Merencanakan bagaimana hidup kita merupakan hal yang sangat sering kita dengar. Namun merencanakan bagaimana mati kita menjadi sangat asing ditelinga kita. Setidaknya itulah yang saya rasakan ketika Mbah Sis, ibu pondokan KKN kami bercerita tentang bagaimana makamnya nanti.
Cerita ini dimulai ketika saya bertanya tentang aktivitas si Mbah hari itu yakni nyekar ke makam.
I         : Pripun Mbah? Tadi jadi nyekar ke makam?
M       : Jadi Wan*. Sekalian Mbah melihat makam si Mbah nanti.
I         : #Kaget… (berpikir bagaimana mungkin si Mbah sudah punya makam sendiri.
M       : Mahal cuman untuk 1 lobang. Lubang e 300 ribu, bata ne 700 ribu. Total e yo jadi 1 juta an
I         : Ooo.. ngeten mbah
M       : Ya. Kalo si mbah “dipanggil” tanahnya jadi cuman digali dikit.
I         : (diam tidak bisa memberi tanggapan)
M       : Jadi ne si mbah sendiri disana. Makanya si mbah sekarang berusaha mencari jalan ke syurgo
I         : (tidak bisa berkata apa-apa lagi)
          Tidak ada kata yang dapat saya ungkapkan selain Maha Suci & mulia Allah dalam memberi pelajaran kepada hamba-Nya. Karena kita sangatlah sering untuk mengungkapkan “Bekerjalah kamu seolah-olah dunia tidak pernah berakhir, dan beramallah kamu seolah-olah engkau akan mati esok”. Dan sayangnya kita hanya sering mengingat ungkapan awal dari pepatah ini. Sedangkan ungkapan keduanya mungkin sering terlupa bahkan kita lupakan.

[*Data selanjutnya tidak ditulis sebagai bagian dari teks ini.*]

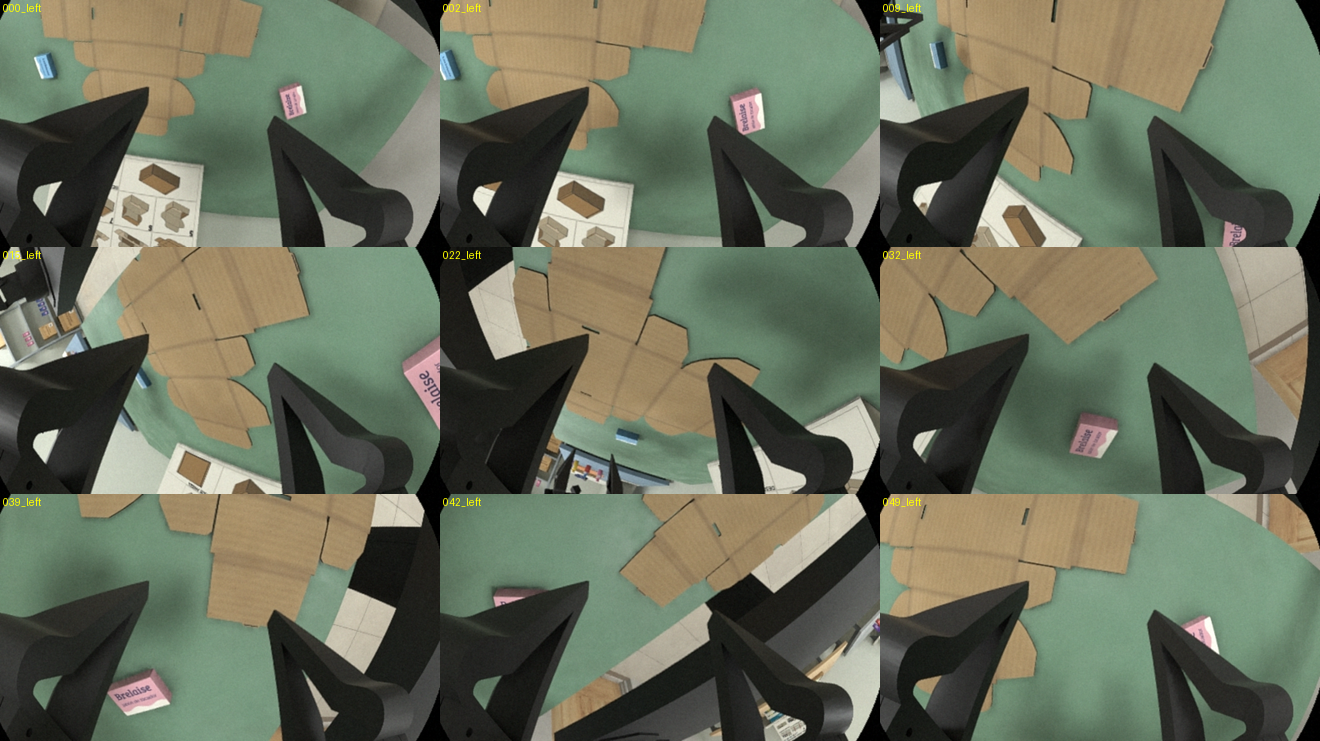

Pada akhirnya, rencana si Mbah yang sudah siap segalanya menjadi renung bagi saya pada hari kesekian dari KKN ini. Bahwa kita pun meskipun masih muda sudah saatnya juga untuk juga merencanakan mati. Karena hidup adalah perjalanan untuk kembali kepadanya.
Glosary :
*Wan : panggilan khusus si Mbah bagi saya selama KKN. Katanya makna Idriwal itu satu. Sehingga dipanggil Iwan. I untuk symbol 1 dalam bahasa Jepang sedangkan wan (maksudnya one) adalah 1 dalam bahasa Belanda.